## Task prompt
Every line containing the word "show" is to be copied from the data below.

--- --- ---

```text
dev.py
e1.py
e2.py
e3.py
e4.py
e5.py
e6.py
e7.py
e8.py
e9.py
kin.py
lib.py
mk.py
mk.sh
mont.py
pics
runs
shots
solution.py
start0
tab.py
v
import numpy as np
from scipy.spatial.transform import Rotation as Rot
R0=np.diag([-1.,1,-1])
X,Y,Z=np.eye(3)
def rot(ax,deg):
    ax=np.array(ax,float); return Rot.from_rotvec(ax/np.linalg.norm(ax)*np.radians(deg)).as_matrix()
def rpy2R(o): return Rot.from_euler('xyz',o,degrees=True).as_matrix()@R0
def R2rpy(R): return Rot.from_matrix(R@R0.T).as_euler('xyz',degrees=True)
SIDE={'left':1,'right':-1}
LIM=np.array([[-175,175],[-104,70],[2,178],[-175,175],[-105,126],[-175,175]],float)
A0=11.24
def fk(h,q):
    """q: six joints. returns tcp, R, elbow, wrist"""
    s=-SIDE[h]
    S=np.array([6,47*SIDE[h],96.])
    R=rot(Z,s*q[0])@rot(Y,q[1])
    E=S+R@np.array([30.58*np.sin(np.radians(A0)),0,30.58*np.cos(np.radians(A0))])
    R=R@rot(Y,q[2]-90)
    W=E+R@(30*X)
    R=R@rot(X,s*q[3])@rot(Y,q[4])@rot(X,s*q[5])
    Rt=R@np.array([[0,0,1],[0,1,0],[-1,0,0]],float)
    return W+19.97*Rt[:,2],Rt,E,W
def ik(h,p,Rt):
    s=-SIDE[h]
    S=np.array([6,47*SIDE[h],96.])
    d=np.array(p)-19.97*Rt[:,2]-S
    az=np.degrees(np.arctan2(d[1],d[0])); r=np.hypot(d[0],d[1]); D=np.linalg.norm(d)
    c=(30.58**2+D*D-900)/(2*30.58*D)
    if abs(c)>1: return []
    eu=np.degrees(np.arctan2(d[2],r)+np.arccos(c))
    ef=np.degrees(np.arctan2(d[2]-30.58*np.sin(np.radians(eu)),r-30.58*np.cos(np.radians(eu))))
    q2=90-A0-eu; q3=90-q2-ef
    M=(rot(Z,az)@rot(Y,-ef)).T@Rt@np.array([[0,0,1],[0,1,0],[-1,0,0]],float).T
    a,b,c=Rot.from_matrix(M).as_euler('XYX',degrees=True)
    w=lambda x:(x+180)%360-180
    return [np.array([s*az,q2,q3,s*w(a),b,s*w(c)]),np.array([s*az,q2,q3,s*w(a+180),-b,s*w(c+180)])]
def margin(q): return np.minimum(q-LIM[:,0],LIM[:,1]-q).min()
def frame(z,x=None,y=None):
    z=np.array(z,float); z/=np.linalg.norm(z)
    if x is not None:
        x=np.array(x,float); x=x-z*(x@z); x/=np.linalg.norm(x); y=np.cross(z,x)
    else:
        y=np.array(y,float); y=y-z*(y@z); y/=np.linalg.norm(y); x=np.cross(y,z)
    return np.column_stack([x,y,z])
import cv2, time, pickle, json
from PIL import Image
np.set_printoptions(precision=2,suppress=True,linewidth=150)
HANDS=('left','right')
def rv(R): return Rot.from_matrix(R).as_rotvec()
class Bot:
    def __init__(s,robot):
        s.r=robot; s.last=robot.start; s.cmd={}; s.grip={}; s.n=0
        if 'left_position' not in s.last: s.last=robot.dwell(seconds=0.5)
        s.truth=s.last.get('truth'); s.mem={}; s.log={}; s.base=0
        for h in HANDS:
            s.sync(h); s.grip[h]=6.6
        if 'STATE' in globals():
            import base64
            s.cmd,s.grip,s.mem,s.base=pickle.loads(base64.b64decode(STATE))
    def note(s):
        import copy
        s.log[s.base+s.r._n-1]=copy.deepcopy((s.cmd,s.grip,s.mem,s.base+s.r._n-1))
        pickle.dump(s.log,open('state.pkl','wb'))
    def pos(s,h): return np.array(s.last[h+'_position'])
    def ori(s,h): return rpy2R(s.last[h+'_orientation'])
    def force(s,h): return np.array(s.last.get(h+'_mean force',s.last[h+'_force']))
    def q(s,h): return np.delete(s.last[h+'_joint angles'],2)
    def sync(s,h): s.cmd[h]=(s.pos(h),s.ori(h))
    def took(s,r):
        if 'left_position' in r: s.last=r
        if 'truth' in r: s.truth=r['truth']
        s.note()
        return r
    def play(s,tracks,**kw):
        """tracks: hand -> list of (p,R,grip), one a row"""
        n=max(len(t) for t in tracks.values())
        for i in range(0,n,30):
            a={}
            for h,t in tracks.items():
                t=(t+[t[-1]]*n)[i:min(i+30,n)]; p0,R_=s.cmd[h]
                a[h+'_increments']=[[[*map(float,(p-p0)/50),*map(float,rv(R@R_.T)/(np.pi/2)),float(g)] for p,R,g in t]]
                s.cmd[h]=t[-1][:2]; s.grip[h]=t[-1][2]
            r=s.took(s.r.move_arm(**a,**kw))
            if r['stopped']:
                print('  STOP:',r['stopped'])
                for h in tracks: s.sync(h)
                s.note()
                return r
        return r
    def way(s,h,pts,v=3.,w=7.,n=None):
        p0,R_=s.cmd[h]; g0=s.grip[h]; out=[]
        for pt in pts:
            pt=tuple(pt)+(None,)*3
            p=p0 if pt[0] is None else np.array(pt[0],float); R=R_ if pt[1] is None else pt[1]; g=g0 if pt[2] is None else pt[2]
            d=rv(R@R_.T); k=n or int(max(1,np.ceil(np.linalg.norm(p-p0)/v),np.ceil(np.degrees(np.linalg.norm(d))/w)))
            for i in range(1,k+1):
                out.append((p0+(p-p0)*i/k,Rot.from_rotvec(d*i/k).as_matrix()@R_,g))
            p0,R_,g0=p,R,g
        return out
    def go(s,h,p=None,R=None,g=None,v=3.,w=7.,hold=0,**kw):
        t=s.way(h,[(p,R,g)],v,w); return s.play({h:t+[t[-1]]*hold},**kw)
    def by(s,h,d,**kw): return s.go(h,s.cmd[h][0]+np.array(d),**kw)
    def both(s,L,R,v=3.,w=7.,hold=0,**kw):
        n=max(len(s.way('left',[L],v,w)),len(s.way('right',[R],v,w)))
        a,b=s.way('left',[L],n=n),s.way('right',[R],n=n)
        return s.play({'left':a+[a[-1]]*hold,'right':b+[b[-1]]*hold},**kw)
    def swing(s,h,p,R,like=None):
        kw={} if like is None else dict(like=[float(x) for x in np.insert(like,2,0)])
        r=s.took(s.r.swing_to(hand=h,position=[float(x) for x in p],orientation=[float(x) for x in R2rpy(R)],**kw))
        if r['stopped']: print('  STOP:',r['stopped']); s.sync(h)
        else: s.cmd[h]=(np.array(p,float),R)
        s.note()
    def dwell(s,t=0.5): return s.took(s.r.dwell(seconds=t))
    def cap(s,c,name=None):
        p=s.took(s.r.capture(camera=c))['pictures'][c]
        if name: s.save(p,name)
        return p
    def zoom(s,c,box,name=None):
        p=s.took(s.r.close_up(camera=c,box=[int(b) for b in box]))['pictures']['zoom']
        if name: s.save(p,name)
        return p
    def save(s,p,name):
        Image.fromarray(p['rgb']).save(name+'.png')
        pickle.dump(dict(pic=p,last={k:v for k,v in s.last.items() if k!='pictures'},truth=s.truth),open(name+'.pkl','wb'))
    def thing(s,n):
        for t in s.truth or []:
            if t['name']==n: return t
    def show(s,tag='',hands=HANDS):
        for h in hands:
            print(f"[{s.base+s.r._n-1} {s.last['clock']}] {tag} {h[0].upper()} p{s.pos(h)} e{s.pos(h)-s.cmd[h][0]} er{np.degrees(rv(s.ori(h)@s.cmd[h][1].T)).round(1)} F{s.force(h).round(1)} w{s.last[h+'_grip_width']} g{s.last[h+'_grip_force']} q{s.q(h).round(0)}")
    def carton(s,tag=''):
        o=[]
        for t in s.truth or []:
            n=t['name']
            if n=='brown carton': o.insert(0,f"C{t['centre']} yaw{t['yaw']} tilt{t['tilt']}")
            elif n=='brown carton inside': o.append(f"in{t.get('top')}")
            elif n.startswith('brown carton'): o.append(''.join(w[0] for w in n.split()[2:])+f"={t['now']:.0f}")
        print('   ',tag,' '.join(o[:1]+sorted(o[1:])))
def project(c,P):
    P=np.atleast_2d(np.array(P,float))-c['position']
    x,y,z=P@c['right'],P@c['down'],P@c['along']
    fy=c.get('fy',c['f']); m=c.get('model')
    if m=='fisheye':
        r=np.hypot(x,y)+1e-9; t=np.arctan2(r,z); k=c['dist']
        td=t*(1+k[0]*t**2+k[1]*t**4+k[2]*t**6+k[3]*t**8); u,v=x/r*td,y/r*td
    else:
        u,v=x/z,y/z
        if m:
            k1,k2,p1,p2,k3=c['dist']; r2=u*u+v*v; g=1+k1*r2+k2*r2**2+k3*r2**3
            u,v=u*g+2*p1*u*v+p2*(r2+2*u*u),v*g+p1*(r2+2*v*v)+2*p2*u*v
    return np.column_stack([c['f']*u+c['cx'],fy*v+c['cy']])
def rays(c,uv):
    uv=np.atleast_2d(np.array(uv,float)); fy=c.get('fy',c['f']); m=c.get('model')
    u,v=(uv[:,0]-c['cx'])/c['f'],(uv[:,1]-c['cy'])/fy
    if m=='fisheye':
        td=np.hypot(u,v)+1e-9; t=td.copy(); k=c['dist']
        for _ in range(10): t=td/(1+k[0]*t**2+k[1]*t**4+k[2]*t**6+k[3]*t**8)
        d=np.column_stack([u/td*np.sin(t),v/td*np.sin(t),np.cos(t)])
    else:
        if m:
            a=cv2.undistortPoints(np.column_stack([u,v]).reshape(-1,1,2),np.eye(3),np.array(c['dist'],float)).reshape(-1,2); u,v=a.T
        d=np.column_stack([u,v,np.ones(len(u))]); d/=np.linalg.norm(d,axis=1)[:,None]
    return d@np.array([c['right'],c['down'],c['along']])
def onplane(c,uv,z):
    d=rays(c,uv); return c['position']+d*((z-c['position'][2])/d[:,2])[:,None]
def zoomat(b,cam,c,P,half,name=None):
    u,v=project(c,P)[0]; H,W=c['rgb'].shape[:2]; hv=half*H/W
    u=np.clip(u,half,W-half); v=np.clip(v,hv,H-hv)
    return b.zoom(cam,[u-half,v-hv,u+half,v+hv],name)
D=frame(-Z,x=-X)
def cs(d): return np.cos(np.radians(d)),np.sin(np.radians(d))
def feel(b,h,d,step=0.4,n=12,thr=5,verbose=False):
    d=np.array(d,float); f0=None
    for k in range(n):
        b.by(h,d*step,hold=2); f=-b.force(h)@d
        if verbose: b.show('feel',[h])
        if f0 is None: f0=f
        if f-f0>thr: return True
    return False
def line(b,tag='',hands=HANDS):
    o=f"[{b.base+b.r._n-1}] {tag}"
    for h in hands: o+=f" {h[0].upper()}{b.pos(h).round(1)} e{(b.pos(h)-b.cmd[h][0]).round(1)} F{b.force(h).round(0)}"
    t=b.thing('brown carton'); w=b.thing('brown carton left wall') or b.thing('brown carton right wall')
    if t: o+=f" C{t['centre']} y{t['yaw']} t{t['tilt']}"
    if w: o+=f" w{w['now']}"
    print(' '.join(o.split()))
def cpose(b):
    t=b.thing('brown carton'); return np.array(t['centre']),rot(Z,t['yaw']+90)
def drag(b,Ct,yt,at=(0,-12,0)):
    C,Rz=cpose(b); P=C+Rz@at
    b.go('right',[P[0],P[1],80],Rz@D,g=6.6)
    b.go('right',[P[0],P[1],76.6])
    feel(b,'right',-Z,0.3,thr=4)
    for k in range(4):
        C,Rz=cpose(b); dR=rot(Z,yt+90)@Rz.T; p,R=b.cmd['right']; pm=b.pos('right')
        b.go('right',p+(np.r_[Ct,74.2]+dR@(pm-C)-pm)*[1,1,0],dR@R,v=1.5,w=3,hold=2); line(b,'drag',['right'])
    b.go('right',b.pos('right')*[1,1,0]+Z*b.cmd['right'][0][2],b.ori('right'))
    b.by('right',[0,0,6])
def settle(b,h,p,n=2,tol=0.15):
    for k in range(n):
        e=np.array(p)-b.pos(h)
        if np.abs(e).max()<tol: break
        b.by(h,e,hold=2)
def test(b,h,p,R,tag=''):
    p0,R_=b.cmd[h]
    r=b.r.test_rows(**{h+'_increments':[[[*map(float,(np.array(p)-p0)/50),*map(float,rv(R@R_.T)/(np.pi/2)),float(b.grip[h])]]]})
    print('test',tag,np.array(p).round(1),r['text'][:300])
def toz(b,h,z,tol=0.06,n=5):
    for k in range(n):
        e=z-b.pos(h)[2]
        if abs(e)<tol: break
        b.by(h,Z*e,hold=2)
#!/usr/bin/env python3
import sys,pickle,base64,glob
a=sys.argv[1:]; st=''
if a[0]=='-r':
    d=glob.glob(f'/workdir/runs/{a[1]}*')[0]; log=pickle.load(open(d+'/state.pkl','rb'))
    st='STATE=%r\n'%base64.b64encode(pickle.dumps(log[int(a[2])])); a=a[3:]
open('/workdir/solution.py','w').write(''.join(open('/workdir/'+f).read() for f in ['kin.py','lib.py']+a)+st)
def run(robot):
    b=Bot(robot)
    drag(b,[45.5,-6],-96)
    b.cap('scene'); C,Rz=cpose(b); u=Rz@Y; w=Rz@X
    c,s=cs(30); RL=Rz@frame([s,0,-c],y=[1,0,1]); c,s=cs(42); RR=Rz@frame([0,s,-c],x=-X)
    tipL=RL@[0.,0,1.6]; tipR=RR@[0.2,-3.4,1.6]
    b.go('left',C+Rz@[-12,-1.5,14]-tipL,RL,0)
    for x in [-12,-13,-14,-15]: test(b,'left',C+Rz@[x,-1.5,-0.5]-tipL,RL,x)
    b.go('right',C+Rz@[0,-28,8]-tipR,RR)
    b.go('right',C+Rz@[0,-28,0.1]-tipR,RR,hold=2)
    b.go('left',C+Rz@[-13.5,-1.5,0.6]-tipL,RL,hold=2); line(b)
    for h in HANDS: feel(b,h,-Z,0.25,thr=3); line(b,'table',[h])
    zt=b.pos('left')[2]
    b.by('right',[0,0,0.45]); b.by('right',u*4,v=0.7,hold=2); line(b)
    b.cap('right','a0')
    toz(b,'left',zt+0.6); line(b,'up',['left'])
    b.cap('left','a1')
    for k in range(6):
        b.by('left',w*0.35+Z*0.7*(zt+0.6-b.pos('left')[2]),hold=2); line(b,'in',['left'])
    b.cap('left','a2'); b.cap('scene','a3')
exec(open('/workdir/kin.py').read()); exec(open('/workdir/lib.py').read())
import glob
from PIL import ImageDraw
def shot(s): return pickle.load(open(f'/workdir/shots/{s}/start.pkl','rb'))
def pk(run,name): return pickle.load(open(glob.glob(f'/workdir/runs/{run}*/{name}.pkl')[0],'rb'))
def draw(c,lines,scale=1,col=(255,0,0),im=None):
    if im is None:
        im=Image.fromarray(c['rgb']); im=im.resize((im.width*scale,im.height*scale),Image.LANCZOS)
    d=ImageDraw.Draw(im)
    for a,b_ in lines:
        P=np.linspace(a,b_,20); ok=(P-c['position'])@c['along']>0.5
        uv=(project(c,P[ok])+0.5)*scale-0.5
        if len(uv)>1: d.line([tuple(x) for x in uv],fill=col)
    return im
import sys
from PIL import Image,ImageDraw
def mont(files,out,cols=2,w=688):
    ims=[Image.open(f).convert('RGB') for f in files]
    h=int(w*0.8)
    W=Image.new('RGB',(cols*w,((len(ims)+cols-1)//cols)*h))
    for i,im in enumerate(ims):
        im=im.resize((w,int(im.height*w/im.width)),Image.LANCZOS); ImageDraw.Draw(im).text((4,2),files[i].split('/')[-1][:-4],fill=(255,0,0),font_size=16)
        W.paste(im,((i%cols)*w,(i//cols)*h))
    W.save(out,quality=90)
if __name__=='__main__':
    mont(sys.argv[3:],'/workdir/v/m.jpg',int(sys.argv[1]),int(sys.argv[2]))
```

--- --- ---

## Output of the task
    def show(s,tag='',hands=HANDS):
        if verbose: b.show('feel',[h])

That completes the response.